The next of these opportunities is coming up fast: this week’s CCI4*-L competition at Poland’s Baborowko International Horse Trials will serve as a qualifier for Group C nations, and the one highest-ranked team at the culmination of competition will book their ticket to France. Group C includes countries from Central and Eastern Europe, and Central Asia, and three countries have entered teams: Poland, who secured team qualification for Tokyo and finished 13th there has six horses and riders entered, from which they’ll pull a team. These entries include Tokyo competitors Jan Kaminski and Jard and Joanna Pawlak and Fantastic Frieda. Hungary has three, and the Czech Republic also has three, including Miloslav Prihoda Jr and Ferreolus LAT, who competed at Tokyo as individuals. Bulgaria has a sole horse and rider combination entered and as such will not take part in this battle of the teams. You can follow along with this weekend’s results here, and stay tuned to EN, as we’ll cover the new addition to the Olympic roster at the end of the competition, too.
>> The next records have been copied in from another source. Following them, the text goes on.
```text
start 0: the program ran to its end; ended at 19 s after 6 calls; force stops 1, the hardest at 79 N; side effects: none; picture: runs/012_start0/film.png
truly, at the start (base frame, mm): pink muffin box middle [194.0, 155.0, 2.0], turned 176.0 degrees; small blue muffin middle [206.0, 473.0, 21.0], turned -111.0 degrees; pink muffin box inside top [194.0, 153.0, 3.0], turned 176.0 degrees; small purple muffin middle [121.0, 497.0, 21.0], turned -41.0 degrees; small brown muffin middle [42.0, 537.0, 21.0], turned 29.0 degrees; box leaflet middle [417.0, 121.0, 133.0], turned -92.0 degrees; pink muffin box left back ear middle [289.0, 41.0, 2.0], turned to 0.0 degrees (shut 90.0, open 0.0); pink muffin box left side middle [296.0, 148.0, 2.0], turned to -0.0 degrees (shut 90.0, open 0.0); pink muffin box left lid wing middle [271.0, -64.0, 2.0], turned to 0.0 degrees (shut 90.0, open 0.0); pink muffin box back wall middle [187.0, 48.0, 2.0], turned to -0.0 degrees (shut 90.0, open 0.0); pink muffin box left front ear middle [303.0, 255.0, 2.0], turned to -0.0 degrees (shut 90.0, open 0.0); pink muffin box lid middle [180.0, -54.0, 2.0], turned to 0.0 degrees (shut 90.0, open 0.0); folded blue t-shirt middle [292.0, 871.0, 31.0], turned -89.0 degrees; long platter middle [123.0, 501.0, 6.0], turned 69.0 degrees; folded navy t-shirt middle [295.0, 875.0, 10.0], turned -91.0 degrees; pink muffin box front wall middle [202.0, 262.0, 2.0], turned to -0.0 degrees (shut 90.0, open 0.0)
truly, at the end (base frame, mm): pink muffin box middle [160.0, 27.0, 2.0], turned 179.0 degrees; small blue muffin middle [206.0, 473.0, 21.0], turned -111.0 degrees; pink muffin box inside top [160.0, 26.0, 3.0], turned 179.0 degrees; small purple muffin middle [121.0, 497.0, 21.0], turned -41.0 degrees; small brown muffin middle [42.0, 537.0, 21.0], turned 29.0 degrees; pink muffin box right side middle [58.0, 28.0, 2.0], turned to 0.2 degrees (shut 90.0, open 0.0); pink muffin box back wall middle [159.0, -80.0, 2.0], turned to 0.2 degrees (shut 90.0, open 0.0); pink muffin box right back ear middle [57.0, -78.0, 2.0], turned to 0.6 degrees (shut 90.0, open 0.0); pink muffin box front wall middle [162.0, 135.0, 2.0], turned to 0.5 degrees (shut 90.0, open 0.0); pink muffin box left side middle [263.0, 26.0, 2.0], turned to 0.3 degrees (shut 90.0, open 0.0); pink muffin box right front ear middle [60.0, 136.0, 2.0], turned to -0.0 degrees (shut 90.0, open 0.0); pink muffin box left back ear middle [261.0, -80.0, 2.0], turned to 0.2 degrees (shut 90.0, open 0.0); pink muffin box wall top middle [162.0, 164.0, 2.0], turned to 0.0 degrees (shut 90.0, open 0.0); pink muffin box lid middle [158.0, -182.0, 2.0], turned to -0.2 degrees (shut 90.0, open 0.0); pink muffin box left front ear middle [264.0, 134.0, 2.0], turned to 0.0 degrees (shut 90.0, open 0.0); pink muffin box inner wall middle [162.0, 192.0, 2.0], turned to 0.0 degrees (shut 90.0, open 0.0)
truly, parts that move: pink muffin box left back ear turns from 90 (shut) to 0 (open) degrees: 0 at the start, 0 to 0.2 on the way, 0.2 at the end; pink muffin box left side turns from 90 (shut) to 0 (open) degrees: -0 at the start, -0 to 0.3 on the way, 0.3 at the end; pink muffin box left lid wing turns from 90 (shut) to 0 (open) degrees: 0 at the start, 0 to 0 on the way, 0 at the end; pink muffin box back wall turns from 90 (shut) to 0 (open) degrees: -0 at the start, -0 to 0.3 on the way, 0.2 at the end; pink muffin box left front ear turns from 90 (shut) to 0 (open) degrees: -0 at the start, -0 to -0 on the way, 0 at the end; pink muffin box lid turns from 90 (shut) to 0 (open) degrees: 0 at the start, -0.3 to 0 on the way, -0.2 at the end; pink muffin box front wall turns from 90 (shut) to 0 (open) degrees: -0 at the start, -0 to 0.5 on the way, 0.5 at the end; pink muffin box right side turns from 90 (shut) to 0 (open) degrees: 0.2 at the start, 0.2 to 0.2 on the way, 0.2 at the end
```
The next qualification opportunity follows swiftly after the close of Baborowko. Ireland’s Millstreet International Horse Trials will take place from June 1–4, and will host a qualifier for Groups F and G. Group F consists of Africa and the Middle East, while G covers South East Asia and Oceania. The two highest-placed, as yet unqualified teams in the CCIO3*-L competition will confirm their qualification for Paris. Australia, China, South Africa, Japan, and Thailand will come forward to battle for these qualifications, and we’ve got a pretty beefy line-up fighting for them: Andrew Hoy and Vassily de Lassos, who took individual bronze and team silver in Tokyo, will head up the Aussie team, helped along by fellow team riders Kevin McNab and Shane Rose and Pratoni competitor Shenae Lowings, while Japan will field a seriously experienced line-up in Kazuma Tomoto — himself a fourth-place finisher at Tokyo — Yoshiaki Oiwa, whose Olympic career began in 2008, but was springboarded when he led the dressage at London 2012, and Tokyo team combinations Ryuzo Kitajima and Feroza Nieuwmoed and Toshiyuka Tanaka and Talma d’Allou. Thailand, who made history in Tokyo by debuting their first-ever eventing team, will be helmed by Weerapat Pitakanonda and his Olympic mount Carnival March, and we’ll see team rider Korntawat Samran come forward with Uster de Chanay, with whom he finished in the top 25 at Pratoni. Finally, we’ll see a new face in Supap Khaw-Ngam, who has represented his country at five Asian Games but never at this level, and who brings forward the ten-year-old Nimble van het Eksterhof.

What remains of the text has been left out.